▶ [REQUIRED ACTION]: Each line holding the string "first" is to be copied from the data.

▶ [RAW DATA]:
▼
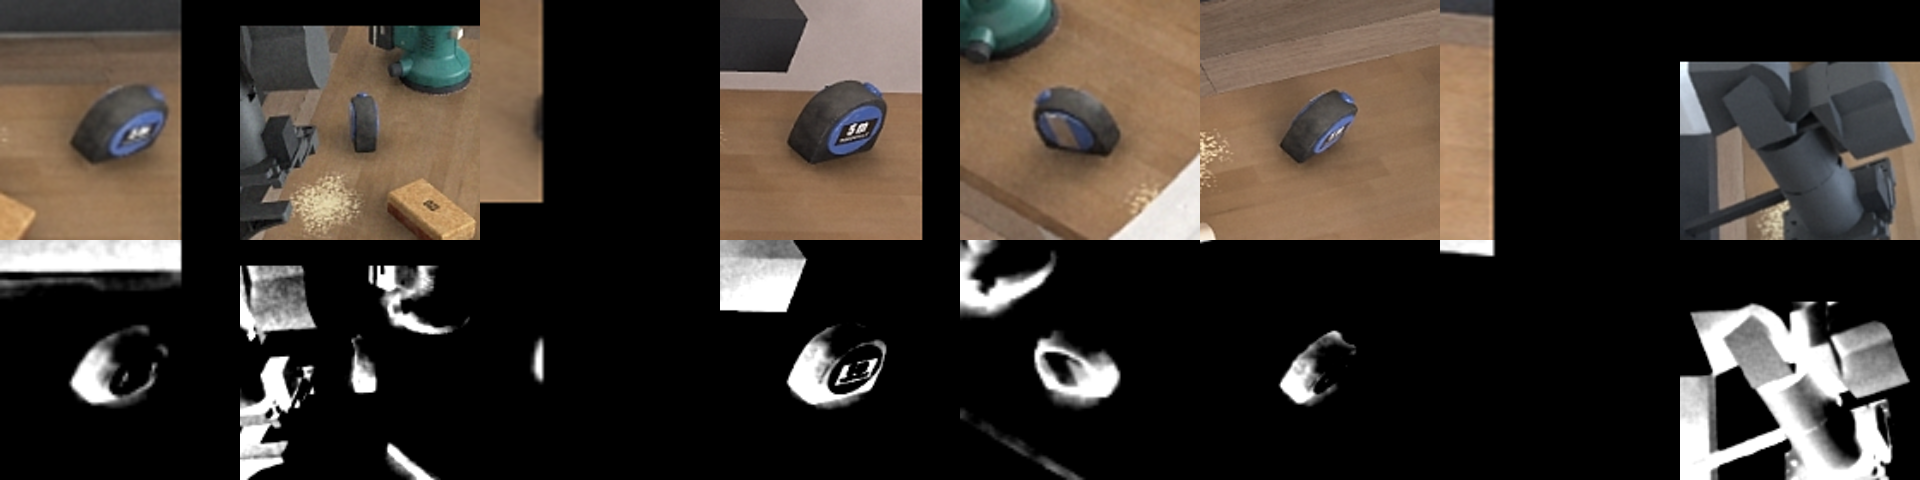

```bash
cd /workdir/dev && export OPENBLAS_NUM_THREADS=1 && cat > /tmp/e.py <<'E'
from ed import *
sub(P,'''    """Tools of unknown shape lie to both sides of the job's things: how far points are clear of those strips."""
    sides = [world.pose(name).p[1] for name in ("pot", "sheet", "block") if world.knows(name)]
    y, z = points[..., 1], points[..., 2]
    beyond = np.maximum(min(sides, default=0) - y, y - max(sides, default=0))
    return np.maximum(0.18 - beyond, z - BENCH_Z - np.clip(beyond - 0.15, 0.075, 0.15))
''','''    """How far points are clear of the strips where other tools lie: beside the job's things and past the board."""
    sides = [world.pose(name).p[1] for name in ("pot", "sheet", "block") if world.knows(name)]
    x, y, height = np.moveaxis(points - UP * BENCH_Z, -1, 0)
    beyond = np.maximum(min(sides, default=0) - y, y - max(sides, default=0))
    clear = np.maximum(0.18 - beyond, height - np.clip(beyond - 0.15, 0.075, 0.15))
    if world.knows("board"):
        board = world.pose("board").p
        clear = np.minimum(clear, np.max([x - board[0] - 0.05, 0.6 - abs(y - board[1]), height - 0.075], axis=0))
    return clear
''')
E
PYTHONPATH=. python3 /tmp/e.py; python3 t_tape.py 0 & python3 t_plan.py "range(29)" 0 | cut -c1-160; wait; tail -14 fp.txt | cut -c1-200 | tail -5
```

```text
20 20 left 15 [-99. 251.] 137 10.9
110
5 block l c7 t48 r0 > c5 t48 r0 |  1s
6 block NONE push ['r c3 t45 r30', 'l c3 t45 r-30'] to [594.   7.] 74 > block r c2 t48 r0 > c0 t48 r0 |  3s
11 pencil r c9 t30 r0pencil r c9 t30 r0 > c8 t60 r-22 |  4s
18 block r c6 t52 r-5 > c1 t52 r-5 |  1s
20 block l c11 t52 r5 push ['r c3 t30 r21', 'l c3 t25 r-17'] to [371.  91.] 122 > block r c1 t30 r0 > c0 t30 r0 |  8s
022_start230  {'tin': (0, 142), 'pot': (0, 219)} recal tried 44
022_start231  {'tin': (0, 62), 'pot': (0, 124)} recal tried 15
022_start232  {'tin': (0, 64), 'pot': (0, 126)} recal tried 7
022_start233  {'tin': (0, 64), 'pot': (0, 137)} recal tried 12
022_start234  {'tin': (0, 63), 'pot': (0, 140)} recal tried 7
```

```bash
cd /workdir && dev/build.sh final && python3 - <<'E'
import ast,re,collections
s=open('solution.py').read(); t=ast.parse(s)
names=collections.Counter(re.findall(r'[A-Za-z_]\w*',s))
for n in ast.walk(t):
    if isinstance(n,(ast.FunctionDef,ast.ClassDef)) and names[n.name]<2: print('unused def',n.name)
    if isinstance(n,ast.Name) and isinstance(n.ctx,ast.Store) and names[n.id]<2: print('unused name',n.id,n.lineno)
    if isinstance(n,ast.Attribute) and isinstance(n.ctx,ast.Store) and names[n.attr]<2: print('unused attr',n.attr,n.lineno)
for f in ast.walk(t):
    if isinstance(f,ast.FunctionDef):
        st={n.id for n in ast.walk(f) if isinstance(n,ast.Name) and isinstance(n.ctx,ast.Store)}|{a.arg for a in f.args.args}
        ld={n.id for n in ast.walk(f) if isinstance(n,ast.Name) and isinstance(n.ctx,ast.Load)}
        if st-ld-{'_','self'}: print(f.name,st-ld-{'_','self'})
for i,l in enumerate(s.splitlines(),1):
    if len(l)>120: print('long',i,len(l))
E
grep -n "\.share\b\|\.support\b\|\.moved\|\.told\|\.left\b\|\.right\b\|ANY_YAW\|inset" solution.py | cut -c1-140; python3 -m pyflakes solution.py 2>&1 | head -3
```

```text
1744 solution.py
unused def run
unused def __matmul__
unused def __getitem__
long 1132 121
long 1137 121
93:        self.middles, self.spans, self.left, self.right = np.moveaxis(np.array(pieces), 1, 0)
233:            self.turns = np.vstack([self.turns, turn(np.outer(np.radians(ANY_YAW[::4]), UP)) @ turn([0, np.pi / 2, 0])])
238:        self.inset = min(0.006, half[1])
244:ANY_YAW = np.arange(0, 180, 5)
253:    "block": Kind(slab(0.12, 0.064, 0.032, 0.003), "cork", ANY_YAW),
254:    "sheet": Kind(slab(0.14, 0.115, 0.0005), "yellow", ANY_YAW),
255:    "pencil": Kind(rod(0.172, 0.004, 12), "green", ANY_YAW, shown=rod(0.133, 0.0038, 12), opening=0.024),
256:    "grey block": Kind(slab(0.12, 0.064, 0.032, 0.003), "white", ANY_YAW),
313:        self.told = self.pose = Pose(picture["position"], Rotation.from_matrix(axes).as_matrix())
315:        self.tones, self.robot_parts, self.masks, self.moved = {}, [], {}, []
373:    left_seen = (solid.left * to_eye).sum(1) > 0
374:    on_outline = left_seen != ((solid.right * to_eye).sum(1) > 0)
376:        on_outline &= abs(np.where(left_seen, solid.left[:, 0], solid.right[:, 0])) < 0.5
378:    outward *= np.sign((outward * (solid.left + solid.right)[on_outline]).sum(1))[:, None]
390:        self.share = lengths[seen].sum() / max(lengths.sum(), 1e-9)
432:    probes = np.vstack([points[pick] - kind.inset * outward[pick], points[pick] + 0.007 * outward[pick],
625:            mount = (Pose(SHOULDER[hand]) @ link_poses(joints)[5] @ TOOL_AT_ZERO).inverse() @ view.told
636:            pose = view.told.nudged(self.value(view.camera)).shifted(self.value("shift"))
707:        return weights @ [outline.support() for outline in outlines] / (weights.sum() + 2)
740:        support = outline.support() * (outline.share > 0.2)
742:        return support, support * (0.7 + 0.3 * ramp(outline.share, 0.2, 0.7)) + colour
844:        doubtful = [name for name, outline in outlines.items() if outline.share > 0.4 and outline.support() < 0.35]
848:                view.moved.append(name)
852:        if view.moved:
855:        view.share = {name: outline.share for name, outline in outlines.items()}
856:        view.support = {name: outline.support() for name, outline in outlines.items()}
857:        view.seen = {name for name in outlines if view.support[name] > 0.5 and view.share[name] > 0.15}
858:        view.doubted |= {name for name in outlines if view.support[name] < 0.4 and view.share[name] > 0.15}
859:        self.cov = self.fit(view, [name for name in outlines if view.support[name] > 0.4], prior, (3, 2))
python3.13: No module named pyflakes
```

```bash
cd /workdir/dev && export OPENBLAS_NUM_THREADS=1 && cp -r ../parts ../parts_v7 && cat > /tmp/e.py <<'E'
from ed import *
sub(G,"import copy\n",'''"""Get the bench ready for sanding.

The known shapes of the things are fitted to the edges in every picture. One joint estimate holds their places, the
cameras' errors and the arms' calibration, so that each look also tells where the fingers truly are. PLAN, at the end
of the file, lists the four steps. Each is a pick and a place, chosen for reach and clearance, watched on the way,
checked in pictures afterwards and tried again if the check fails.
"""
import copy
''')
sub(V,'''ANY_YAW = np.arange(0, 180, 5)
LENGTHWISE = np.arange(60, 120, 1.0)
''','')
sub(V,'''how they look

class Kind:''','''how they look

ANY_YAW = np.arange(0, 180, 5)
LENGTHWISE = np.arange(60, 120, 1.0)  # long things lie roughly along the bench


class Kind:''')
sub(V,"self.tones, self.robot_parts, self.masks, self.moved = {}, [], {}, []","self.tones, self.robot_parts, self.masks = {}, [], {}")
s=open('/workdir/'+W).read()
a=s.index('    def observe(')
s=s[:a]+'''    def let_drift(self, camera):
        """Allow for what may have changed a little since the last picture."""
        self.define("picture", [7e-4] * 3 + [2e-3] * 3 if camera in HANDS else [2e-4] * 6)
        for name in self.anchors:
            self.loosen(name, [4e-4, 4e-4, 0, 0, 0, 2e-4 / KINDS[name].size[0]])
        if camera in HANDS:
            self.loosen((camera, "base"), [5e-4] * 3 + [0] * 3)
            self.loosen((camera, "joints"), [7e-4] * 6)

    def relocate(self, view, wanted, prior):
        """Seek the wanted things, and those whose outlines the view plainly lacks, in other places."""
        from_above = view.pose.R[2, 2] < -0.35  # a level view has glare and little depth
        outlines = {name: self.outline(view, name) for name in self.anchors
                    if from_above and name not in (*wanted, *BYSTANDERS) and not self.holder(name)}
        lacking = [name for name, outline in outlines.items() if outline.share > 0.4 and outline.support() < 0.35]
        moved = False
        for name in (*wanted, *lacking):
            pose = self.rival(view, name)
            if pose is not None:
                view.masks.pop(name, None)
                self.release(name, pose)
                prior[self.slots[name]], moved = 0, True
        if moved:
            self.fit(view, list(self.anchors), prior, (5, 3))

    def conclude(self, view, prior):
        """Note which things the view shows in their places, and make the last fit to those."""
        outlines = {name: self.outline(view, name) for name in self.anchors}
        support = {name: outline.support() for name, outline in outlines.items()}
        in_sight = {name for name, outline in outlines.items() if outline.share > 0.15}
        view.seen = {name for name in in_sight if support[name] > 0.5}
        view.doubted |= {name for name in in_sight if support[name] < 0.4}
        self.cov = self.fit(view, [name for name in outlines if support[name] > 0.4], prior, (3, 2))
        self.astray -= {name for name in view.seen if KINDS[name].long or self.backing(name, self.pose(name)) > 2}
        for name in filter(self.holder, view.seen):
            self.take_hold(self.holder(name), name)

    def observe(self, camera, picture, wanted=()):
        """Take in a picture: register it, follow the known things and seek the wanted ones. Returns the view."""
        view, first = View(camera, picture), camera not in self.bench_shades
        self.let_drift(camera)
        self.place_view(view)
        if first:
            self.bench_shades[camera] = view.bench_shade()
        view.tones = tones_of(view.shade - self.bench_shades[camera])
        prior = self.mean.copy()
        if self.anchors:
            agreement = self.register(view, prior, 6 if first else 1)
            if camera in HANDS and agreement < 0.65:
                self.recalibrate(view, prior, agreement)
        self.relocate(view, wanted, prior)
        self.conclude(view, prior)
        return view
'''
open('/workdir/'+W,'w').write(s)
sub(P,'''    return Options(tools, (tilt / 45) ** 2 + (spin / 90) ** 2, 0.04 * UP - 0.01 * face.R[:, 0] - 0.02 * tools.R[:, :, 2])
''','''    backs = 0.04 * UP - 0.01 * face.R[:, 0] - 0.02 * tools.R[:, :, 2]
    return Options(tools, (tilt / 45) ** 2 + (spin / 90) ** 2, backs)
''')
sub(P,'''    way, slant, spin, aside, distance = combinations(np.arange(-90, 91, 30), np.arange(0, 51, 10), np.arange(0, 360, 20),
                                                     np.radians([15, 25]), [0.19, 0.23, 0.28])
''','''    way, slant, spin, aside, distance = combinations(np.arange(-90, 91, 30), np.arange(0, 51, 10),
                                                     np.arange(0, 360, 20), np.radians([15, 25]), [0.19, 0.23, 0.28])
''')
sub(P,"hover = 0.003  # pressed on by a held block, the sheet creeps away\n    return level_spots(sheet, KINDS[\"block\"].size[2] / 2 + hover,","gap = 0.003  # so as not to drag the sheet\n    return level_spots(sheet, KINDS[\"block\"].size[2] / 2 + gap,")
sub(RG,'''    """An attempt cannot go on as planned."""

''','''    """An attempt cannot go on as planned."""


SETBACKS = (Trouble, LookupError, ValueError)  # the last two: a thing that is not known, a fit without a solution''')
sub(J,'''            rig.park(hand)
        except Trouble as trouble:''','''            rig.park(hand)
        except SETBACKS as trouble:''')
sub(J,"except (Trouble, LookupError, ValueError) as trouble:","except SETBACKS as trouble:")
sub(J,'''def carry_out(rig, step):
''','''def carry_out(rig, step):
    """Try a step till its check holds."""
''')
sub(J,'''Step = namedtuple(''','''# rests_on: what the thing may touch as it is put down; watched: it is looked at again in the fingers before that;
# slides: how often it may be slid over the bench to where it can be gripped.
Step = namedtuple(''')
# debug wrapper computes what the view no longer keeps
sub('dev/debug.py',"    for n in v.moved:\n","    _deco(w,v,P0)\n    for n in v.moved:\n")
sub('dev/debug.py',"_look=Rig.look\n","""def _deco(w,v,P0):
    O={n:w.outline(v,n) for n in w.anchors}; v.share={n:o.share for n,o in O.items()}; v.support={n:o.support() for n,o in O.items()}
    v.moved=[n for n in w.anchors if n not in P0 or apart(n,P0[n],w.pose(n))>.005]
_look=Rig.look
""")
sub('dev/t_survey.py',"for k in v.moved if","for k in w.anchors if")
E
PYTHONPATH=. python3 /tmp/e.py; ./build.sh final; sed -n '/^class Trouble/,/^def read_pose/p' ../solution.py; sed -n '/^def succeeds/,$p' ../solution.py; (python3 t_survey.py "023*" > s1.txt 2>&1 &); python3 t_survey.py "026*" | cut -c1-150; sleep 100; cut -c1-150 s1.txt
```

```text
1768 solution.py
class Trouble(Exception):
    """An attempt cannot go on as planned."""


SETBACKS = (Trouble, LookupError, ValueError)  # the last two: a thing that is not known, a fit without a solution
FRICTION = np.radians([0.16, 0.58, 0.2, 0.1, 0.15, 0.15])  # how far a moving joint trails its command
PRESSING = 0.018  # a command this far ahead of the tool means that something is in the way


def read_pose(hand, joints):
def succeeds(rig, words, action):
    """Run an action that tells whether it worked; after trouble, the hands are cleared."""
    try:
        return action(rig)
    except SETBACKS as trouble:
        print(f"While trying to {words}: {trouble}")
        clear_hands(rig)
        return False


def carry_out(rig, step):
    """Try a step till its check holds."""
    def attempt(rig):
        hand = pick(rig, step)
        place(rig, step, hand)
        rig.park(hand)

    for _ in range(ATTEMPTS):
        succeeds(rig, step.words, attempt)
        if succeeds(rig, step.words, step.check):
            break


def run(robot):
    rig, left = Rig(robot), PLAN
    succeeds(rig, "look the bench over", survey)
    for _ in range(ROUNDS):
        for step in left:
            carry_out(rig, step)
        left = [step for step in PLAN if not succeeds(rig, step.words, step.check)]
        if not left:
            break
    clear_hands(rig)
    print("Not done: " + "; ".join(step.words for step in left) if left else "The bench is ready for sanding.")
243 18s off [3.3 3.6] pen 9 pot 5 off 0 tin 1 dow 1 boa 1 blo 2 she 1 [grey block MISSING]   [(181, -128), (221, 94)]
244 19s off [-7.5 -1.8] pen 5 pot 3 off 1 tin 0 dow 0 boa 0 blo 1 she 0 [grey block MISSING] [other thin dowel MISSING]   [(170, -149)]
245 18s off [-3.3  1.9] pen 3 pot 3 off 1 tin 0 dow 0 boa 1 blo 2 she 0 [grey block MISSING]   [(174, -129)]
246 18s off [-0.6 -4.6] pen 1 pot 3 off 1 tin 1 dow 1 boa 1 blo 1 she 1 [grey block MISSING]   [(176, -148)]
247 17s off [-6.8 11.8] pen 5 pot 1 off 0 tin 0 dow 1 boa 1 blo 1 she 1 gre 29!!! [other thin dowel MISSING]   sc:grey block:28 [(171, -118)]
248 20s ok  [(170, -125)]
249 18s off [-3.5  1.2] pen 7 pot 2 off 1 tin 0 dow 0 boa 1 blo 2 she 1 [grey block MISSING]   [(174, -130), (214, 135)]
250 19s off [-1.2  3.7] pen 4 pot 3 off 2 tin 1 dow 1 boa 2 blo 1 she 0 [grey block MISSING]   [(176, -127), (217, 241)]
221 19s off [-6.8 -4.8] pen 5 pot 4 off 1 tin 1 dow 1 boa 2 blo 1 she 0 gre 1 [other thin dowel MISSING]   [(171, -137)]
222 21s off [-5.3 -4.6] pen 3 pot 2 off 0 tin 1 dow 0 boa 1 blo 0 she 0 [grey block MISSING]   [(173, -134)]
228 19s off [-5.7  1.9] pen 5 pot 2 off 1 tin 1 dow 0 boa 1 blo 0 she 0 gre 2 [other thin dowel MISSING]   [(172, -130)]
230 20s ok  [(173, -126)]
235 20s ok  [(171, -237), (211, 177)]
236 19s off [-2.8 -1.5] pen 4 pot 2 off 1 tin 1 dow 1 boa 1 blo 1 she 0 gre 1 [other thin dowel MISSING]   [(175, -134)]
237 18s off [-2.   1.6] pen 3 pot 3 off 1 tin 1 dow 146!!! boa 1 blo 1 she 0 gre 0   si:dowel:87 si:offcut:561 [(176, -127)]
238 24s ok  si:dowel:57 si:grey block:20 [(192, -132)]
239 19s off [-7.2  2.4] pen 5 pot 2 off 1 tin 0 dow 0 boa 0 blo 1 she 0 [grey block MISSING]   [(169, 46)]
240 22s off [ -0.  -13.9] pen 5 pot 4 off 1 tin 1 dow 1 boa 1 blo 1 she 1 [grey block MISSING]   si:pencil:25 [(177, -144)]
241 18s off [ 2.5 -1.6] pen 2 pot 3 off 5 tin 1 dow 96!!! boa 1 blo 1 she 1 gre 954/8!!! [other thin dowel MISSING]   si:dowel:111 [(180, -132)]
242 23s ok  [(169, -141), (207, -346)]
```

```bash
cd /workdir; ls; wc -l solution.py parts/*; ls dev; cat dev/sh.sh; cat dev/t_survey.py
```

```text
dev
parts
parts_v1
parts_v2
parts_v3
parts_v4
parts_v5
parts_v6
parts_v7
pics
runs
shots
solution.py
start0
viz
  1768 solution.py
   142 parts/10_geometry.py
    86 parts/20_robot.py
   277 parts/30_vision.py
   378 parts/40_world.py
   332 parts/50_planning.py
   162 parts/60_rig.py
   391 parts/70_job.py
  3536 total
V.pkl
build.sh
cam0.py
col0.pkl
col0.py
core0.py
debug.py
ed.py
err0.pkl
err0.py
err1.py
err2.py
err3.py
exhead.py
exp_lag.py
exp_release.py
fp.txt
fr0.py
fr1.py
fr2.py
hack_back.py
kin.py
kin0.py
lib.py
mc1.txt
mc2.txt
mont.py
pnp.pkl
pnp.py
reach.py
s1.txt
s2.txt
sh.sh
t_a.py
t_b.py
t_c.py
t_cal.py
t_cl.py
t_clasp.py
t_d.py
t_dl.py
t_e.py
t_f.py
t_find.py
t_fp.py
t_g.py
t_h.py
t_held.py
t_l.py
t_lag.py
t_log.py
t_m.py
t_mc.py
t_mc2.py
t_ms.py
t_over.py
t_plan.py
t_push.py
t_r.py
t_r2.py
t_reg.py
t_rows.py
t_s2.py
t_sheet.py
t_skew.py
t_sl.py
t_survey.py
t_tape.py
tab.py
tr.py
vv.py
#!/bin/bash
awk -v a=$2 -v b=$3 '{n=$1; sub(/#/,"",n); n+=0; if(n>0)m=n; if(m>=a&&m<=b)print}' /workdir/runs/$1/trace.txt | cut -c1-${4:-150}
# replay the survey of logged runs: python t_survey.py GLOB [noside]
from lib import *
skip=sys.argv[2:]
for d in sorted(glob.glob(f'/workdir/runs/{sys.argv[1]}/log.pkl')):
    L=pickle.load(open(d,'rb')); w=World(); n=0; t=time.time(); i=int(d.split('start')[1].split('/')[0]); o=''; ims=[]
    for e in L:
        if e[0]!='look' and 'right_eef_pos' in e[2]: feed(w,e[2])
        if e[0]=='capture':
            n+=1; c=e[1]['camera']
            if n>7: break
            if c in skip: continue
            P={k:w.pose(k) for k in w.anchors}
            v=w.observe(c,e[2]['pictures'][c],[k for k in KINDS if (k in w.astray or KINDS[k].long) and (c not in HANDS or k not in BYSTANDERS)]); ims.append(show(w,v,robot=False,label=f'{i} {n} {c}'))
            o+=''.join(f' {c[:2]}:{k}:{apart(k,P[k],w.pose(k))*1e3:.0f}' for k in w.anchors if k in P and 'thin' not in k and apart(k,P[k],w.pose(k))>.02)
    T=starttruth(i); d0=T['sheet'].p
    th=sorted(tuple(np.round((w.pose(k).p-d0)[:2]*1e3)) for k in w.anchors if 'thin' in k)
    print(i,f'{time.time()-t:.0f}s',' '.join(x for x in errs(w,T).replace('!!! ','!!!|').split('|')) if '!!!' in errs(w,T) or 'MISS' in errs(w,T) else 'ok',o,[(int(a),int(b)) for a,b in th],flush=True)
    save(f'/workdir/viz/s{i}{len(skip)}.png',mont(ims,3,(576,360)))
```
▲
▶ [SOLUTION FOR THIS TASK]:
        view, first = View(camera, picture), camera not in self.bench_shades
        if first:
            agreement = self.register(view, prior, 6 if first else 1)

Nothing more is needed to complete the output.